CNS tells of a new movie about Augustine — that’s won the praise of Pope Benedict:

CASTEL GANDOLFO, Italy (CNS) — Pope Benedict XVI praised a made-for-television movie dedicated to St. Augustine, saying the two-part miniseries “represents every aspect of the human life experience with all of its problems, sorrows and failures.”

Furthermore, the movie shows how “in the end truth is stronger than any obstacle,” he said Sept. 2 after viewing a shortened version of the more than three-hour-long film.

“This is the great hope that it ends up with: We cannot find truth by ourselves, but the truth, which is a person (Christ), finds us,” he said.

The movie, called “St. Augustine,” was directed by the award-winning Canadian director Christian Duguay, and was co-produced by Italian, German and Polish television companies …
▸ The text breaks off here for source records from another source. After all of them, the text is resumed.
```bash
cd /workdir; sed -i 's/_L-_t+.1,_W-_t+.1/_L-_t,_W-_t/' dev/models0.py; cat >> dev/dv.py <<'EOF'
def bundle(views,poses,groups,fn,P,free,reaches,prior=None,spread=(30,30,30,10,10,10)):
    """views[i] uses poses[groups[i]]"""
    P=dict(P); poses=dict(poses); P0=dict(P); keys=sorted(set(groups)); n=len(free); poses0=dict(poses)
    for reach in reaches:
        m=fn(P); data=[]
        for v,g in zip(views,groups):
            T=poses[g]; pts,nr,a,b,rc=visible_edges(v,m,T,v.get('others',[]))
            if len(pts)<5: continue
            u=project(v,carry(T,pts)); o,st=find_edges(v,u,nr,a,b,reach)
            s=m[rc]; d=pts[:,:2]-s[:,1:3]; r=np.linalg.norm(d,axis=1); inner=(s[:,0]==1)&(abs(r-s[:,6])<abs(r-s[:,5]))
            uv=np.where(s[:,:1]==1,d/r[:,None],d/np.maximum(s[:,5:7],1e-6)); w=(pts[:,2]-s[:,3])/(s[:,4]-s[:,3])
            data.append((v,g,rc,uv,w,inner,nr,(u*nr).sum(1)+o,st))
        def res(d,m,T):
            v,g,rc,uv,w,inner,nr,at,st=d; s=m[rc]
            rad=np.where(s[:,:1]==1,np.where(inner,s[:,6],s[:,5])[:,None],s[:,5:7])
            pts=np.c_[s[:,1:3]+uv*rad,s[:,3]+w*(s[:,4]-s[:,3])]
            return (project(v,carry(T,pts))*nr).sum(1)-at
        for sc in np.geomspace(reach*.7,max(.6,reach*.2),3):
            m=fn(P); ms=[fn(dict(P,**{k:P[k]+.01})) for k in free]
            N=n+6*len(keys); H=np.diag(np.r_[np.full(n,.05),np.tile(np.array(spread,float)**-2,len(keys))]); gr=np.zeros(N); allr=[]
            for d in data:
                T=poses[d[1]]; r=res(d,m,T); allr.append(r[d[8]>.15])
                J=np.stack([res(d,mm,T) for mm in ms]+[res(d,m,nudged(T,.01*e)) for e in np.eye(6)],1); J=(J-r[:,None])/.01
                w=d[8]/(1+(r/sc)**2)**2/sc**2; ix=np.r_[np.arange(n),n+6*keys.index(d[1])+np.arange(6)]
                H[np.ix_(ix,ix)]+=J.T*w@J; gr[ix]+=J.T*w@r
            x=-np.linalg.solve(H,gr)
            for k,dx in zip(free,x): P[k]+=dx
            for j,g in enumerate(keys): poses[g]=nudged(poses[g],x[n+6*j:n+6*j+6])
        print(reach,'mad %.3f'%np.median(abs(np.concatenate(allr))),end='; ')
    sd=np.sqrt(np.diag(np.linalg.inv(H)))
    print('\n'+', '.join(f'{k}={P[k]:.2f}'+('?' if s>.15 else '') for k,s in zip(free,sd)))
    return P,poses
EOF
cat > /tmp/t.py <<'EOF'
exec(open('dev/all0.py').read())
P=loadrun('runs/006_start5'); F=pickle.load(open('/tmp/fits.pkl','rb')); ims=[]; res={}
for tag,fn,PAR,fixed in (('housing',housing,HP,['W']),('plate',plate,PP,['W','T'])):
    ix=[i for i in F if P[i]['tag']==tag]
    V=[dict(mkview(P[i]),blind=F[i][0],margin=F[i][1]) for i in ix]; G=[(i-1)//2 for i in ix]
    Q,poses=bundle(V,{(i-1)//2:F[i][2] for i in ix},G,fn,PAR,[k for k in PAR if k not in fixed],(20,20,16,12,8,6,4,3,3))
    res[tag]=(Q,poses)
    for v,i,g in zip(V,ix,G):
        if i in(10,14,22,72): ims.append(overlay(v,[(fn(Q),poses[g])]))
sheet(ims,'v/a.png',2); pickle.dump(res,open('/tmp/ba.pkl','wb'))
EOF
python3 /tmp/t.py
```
The pope said St. Augustine’s life seemed to end tragically because the city of Hippo, “the world for which and in which he lived, ends and is destroyed.”

“But as it has been shown here, his message has remained and, even as the world changes, that message lives on because it is based on truth and guides charity, which is our common destiny,” he said.

The pope has often said his own thinking has been greatly inspired by the fourth-century theologian. When he was a young priest in 1953, the pope wrote his doctoral thesis on St. Augustine’s teachings, and his encyclical, “Deus Caritas Est” (“God Is Love”), owes much to the thought of this saint.

Born in North Africa, St. Augustine for many years ignored the counsel of his Christian mother and led a hedonistic lifestyle before converting and being baptized in Milan, Italy, at the age of 33.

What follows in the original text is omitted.